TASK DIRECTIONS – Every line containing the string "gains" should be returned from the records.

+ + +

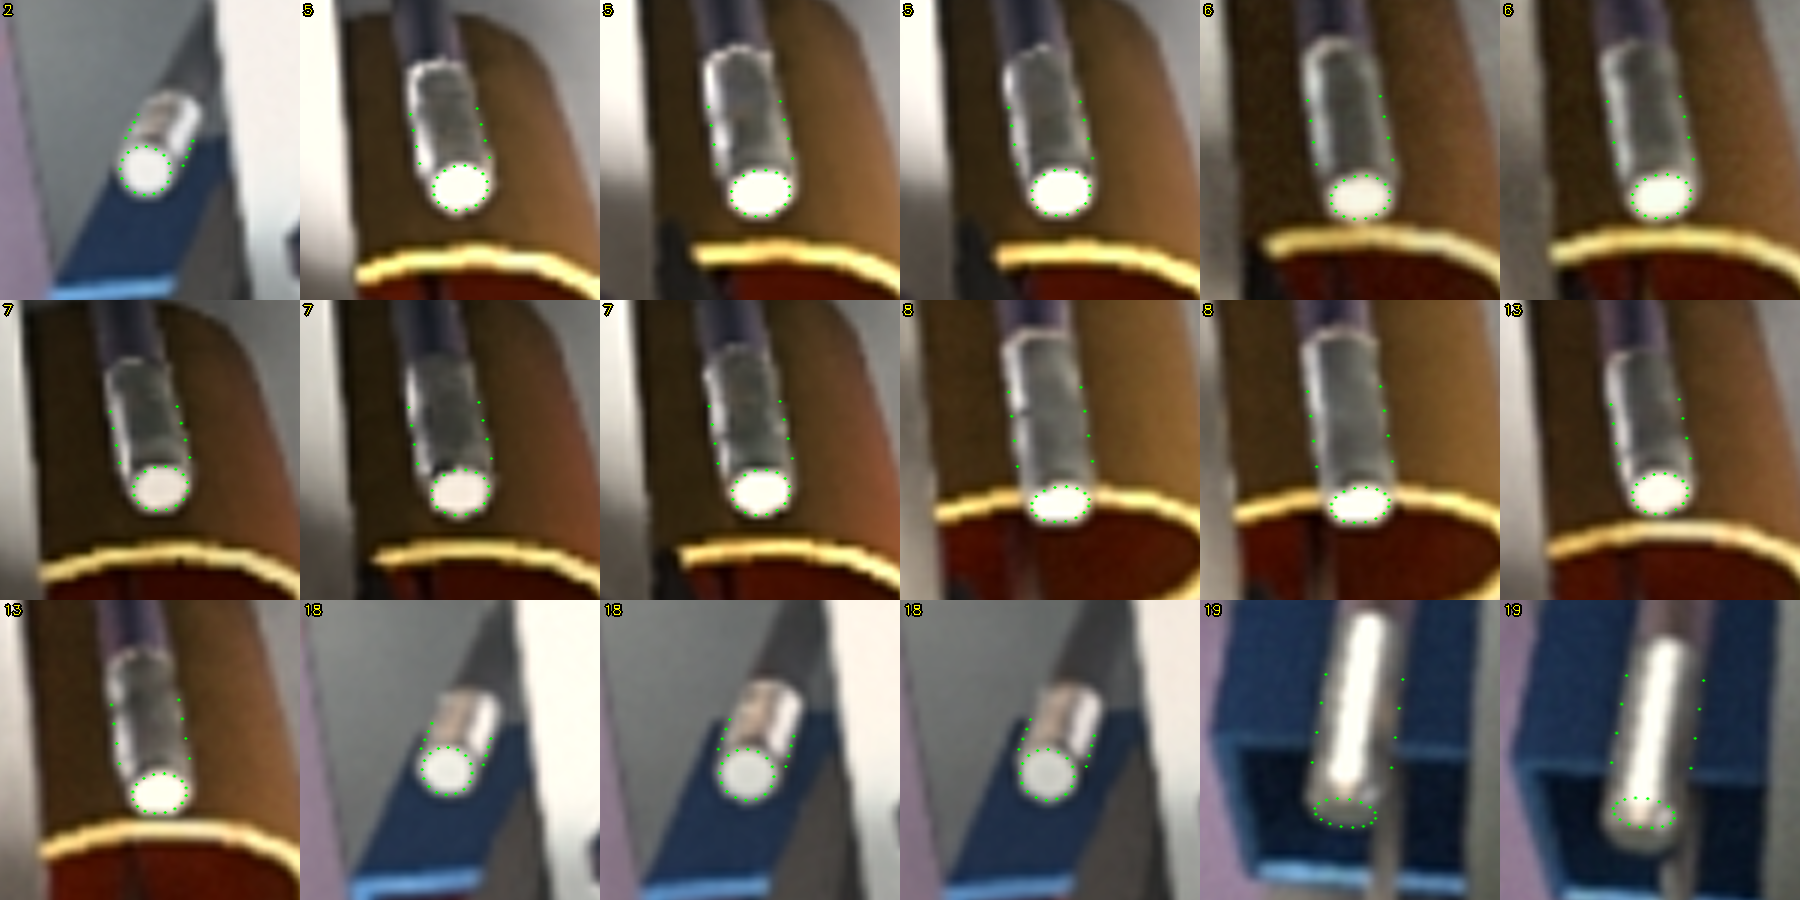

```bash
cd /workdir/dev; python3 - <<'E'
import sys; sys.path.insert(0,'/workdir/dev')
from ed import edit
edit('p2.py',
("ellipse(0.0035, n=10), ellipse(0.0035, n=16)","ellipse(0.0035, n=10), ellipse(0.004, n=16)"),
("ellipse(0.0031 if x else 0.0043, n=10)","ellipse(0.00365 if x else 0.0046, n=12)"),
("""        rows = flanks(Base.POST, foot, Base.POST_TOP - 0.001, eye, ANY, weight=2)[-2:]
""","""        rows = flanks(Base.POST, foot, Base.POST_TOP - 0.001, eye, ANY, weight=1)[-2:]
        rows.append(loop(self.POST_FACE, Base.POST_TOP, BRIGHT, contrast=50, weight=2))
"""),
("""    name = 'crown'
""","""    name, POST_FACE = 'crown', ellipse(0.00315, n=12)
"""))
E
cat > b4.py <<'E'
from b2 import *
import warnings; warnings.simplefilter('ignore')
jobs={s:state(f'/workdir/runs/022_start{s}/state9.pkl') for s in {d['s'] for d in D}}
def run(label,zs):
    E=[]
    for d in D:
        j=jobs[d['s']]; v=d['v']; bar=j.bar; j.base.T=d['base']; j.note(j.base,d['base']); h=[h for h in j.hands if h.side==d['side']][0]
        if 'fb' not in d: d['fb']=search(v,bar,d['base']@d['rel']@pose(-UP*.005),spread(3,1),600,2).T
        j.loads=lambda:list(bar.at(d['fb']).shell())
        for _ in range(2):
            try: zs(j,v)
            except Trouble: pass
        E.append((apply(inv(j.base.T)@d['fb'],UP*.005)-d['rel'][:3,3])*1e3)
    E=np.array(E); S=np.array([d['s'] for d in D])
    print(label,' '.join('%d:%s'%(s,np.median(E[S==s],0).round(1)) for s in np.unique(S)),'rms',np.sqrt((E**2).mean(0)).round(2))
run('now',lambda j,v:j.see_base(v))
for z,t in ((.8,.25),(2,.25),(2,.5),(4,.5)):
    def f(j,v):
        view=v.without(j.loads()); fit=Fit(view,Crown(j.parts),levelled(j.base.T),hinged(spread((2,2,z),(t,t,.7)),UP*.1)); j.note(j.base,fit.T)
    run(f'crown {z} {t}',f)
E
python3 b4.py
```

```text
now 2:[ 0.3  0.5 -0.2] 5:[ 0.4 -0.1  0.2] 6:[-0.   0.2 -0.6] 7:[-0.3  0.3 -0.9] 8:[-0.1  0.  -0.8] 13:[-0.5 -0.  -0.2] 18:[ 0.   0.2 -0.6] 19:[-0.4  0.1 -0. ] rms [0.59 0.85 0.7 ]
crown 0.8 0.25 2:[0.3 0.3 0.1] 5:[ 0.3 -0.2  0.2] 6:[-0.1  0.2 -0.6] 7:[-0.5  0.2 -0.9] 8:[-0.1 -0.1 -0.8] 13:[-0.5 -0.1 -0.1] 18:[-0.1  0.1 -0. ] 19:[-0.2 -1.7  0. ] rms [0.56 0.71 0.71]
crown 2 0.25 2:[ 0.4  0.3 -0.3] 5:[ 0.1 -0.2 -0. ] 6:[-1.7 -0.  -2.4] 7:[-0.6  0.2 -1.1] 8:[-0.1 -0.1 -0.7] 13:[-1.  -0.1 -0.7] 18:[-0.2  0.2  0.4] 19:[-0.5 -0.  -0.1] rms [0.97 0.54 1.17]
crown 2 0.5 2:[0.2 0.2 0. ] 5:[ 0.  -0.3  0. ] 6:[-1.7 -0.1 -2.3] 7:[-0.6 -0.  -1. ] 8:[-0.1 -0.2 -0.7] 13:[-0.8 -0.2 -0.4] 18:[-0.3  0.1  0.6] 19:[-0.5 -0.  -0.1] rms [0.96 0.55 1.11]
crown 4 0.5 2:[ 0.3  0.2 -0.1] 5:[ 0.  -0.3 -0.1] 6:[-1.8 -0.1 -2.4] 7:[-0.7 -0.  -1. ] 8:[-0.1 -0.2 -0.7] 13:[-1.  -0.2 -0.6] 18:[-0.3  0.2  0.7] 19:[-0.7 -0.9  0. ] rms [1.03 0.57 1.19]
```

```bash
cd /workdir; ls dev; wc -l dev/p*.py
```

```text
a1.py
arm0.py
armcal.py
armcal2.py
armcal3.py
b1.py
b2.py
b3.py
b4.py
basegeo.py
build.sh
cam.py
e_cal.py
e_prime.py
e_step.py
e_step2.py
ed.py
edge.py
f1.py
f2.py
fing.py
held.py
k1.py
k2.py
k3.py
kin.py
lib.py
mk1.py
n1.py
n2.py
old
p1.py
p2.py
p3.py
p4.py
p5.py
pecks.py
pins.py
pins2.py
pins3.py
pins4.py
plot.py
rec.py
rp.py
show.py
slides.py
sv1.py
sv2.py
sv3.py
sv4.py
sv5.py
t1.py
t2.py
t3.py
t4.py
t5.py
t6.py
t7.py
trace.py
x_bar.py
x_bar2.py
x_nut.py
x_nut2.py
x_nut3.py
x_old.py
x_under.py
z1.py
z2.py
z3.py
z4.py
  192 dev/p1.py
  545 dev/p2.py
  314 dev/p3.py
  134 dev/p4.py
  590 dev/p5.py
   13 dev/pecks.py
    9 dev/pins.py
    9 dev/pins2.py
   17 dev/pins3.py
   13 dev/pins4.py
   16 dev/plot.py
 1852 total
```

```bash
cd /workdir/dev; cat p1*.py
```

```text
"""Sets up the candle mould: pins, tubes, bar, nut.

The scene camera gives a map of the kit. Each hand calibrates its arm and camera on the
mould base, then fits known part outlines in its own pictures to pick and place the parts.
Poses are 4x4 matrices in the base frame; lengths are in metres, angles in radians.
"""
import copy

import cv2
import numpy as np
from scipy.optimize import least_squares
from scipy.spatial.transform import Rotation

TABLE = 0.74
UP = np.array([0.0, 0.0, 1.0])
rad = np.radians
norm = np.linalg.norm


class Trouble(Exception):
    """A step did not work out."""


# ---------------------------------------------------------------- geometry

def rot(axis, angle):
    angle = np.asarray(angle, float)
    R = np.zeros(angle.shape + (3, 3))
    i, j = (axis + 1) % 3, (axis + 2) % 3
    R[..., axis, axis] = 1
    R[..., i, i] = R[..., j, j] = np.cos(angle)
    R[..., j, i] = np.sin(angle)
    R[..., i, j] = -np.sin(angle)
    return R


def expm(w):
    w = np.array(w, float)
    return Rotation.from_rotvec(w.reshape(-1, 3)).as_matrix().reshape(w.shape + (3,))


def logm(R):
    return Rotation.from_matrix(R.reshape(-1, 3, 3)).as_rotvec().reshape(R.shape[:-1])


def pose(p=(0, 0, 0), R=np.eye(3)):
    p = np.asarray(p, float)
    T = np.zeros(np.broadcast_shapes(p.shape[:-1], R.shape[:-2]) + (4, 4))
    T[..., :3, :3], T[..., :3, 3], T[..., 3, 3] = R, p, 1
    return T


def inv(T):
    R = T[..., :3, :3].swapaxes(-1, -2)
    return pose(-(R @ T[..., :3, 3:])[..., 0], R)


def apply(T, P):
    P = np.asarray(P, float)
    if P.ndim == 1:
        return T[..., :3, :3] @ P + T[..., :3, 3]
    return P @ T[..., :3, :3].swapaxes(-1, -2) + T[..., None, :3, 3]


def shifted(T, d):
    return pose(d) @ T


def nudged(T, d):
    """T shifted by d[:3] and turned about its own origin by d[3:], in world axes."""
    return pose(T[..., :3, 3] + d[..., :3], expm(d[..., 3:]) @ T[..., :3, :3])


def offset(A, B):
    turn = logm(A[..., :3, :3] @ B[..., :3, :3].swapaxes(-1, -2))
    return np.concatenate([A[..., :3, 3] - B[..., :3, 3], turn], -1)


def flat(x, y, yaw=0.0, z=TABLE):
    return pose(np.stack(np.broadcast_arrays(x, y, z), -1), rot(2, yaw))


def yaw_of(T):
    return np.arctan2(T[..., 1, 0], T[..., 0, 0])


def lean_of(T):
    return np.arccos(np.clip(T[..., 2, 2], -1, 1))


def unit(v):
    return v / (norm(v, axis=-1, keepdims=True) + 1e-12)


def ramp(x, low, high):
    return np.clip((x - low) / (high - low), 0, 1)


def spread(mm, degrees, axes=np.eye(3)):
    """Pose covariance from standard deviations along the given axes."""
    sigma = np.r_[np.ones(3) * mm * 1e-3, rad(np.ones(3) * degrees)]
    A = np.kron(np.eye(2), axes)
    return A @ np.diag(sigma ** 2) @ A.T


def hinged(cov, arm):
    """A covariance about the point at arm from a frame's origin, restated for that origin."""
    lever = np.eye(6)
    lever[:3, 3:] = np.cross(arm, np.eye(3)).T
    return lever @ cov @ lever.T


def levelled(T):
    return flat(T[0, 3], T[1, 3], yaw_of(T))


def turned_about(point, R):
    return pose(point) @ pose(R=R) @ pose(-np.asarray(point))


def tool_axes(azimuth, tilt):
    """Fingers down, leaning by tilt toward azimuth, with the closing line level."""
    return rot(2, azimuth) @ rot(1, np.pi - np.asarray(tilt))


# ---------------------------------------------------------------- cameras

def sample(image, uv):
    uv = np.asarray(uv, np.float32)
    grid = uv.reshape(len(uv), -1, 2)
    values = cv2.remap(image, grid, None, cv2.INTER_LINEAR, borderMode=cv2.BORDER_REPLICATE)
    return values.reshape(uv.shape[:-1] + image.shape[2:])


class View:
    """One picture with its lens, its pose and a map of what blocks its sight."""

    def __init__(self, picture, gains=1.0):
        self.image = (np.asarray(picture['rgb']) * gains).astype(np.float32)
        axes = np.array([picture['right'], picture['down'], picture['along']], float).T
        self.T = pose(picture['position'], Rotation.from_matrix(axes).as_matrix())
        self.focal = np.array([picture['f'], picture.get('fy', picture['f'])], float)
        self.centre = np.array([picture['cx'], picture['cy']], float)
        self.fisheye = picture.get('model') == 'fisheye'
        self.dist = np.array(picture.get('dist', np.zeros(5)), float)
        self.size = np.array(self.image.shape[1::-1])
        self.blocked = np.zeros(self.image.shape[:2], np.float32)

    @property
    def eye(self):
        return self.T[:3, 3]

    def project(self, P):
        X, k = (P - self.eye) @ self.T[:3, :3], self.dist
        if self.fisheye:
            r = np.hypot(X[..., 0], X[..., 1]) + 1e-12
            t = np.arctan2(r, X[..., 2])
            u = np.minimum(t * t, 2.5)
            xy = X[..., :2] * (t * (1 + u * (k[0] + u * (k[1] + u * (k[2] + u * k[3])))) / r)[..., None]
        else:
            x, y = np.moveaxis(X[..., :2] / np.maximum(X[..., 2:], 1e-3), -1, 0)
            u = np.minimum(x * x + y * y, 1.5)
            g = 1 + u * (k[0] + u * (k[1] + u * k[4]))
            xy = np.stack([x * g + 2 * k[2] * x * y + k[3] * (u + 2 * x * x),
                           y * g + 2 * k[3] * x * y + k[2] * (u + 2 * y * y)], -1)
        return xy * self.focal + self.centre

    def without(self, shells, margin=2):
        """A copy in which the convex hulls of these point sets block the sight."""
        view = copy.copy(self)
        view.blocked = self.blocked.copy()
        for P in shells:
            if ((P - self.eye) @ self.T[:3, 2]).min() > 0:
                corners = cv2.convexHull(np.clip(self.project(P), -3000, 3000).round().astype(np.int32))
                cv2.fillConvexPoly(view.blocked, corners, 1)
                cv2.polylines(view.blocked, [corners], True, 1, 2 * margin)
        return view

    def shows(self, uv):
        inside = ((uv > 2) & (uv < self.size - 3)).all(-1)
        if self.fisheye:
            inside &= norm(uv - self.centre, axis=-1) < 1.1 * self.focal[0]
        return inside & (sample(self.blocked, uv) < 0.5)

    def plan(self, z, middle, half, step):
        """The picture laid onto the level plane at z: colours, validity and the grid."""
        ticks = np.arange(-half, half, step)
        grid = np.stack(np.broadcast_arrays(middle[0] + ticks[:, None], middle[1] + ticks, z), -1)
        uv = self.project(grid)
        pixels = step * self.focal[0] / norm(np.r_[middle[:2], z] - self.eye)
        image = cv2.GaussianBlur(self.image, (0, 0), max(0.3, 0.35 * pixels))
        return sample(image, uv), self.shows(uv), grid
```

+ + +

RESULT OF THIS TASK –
    def __init__(self, picture, gains=1.0):
        self.image = (np.asarray(picture['rgb']) * gains).astype(np.float32)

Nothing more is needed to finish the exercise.